I found a justice of the peace online (a retired judge who was licensed to conduct weddings) and after we exchanged some emails and letters I got the sense that he was just the right guy to conduct the ceremony. In fact, I planned the whole wedding remotely. Ordered my flowers, cake and set up my hair appointments and photographer from over 1000 miles away, sight unseen. It all went fabulous.
We wanted the actual ceremony to be short, sweet and personal..and that’s exactly how it went. It wasn’t a religious ceremony at all—but the JP read a fantastic Native American wedding blessing & a poem, and my dad read a Bible verse that he really liked. Hubby and I wrote our own vows and the whole thing was done in about 20 minutes.
We then hopped a BIG horse-drawn carriage with room for everyone – toured around the town a bit (with everyone yelling congratulations because we were all still decked out in our wedding clothes) and had the carriage drop us off at our dinner (we’d booked a private room at a swanky restaurant in town).

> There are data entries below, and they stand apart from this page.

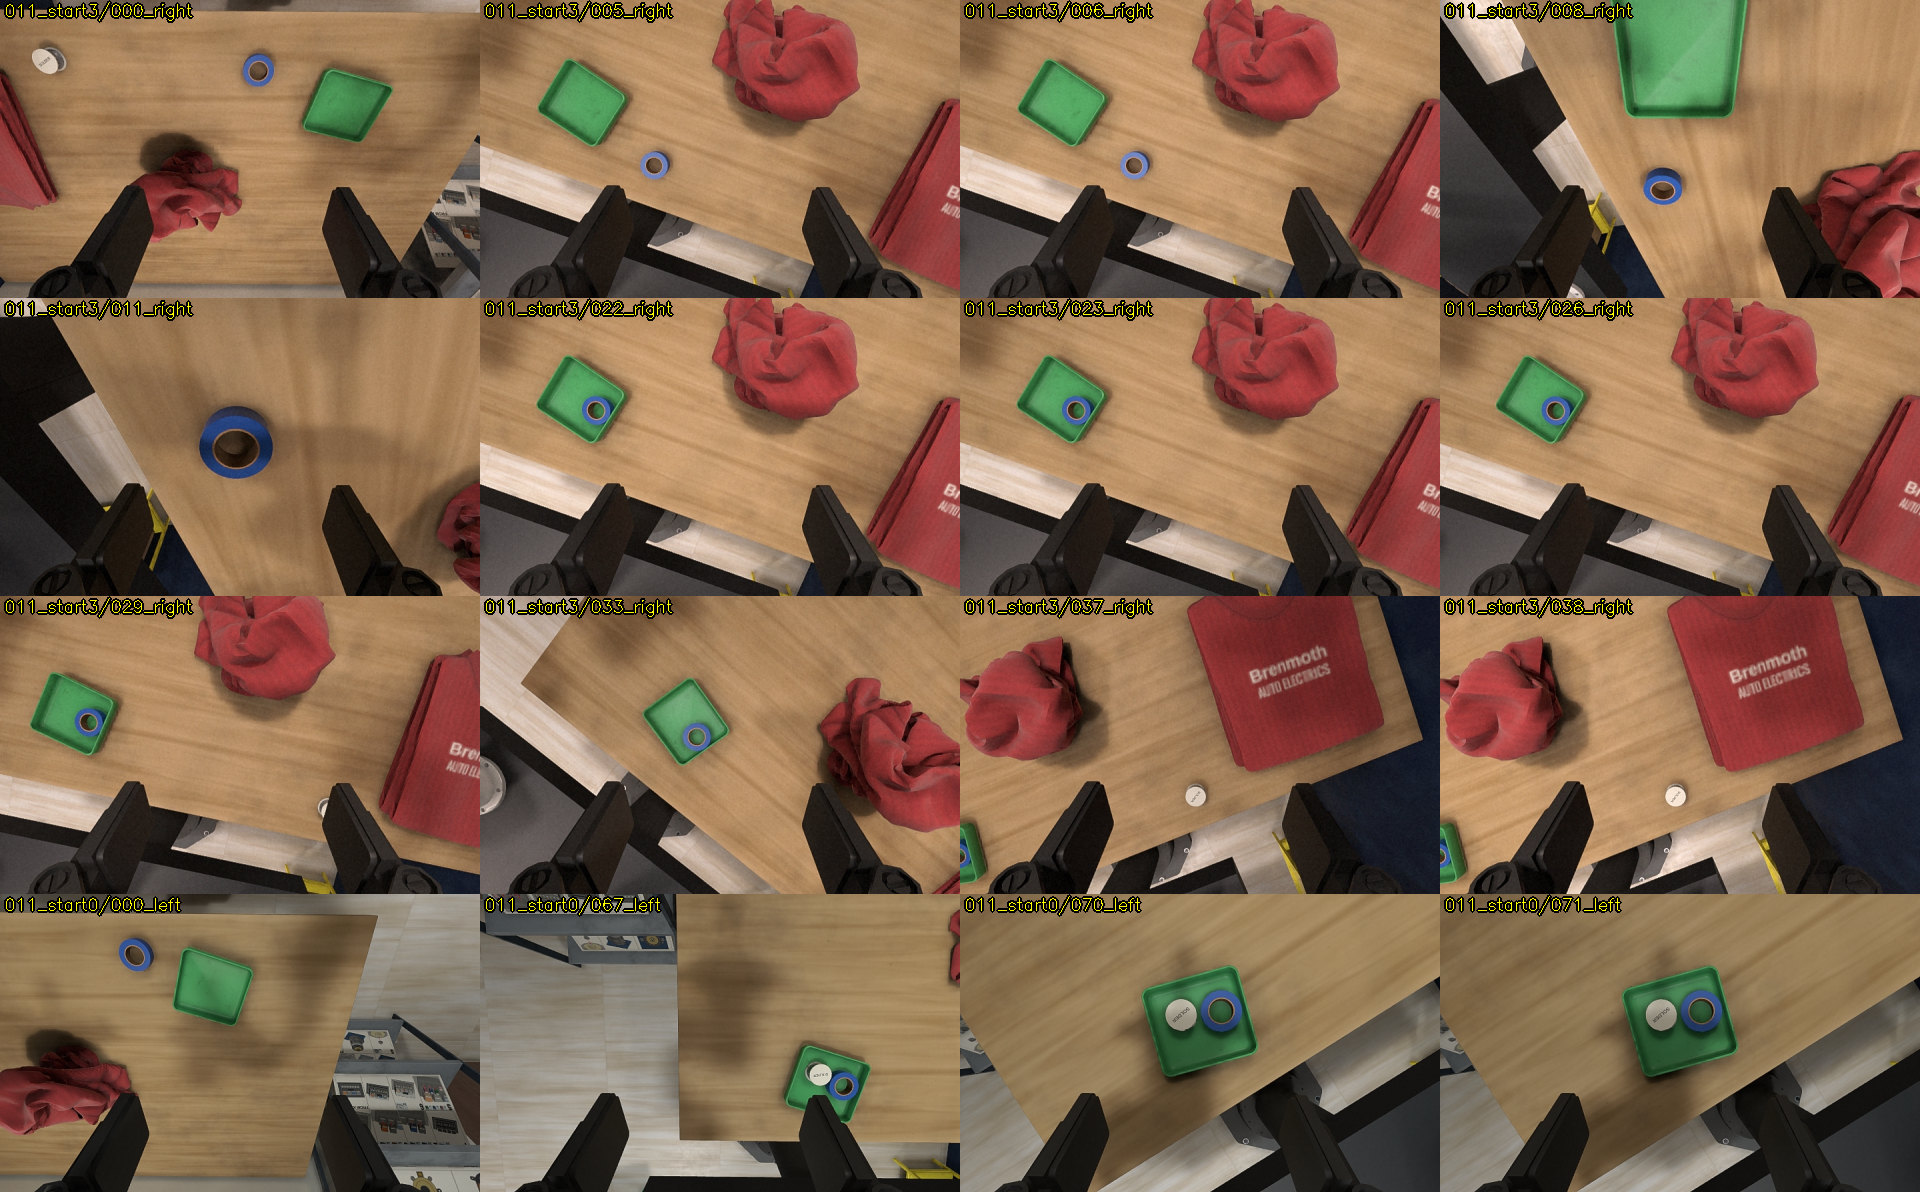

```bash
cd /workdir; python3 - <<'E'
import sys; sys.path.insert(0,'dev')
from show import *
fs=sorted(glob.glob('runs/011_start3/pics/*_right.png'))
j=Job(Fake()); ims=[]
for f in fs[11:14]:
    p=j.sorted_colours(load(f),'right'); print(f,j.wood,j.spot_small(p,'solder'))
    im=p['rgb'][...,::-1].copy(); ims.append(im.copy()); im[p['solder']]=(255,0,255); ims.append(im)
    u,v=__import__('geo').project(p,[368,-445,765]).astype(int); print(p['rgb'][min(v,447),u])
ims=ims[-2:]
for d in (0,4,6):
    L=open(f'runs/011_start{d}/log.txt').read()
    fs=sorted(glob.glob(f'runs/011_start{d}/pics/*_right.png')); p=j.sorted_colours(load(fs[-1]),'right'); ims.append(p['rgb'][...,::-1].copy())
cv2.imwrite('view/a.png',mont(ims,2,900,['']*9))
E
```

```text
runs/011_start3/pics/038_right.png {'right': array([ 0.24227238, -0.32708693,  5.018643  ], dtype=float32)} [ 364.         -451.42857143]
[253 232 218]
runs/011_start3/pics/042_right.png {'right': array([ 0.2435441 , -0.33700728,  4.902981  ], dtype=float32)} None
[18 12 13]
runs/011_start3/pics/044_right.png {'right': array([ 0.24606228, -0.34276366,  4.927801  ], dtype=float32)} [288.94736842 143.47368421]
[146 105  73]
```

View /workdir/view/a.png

When we got back to where we live in the great-white-tundra of the Upper Midwest we threw a dinner party (reception) for all our local friends and family and showed them a slide show/movie and scrapbook of the wedding.
I loved every bit of both events..and I wouldn’t change a thing. Added bonus is that we ended up spending far less than the “average” wedding, and not even ¼th of the amount my sister spent on her wedding that same year.

meiosis's avatar

I’ve only ever been to three or four religious weddings, and it’s at least 10 years since the last one – most people I know opt for the civil ceremony in a nice country mansion or hotel somewhere.

OpryLeigh's avatar

Vegas baby! That’s the only way I could possibly get married.

JustJessica's avatar

@Leanne1986 Vegas sounds PERFECT!

Kardamom's avatar

@Leanne1986 Plus if you got married in Vegas, a Cher impersonator could officiate!!! And then you could go to a real Cher concert.

JustJessica's avatar

@Kardamom That would be awesome!!!

OpryLeigh's avatar

@Kardamom I saw Cher in Vegas last September…Freakin’ Awesome. I don’t think my boyfriend would be to impressed with having a Cher impersonator officiating but I would certainly try and persuade him. Of course I would be dressed like 60’s era Cher anyway and I would try and persuade the fella to dress like Sonny!

Skaggfacemutt's avatar

My daughter and son-in-law rented a wedding reception center that had a “chapel” to perform the wedding in, upstairs dressing rooms for the wedding party, a large ballroom dance floor and a dining room. They provided the food, the cake, the flowers, everything. They had a J.P. perform the ceremony and then we ate, drank, and were merry for the rest of the evening. No religious connotations at all. It was lovely.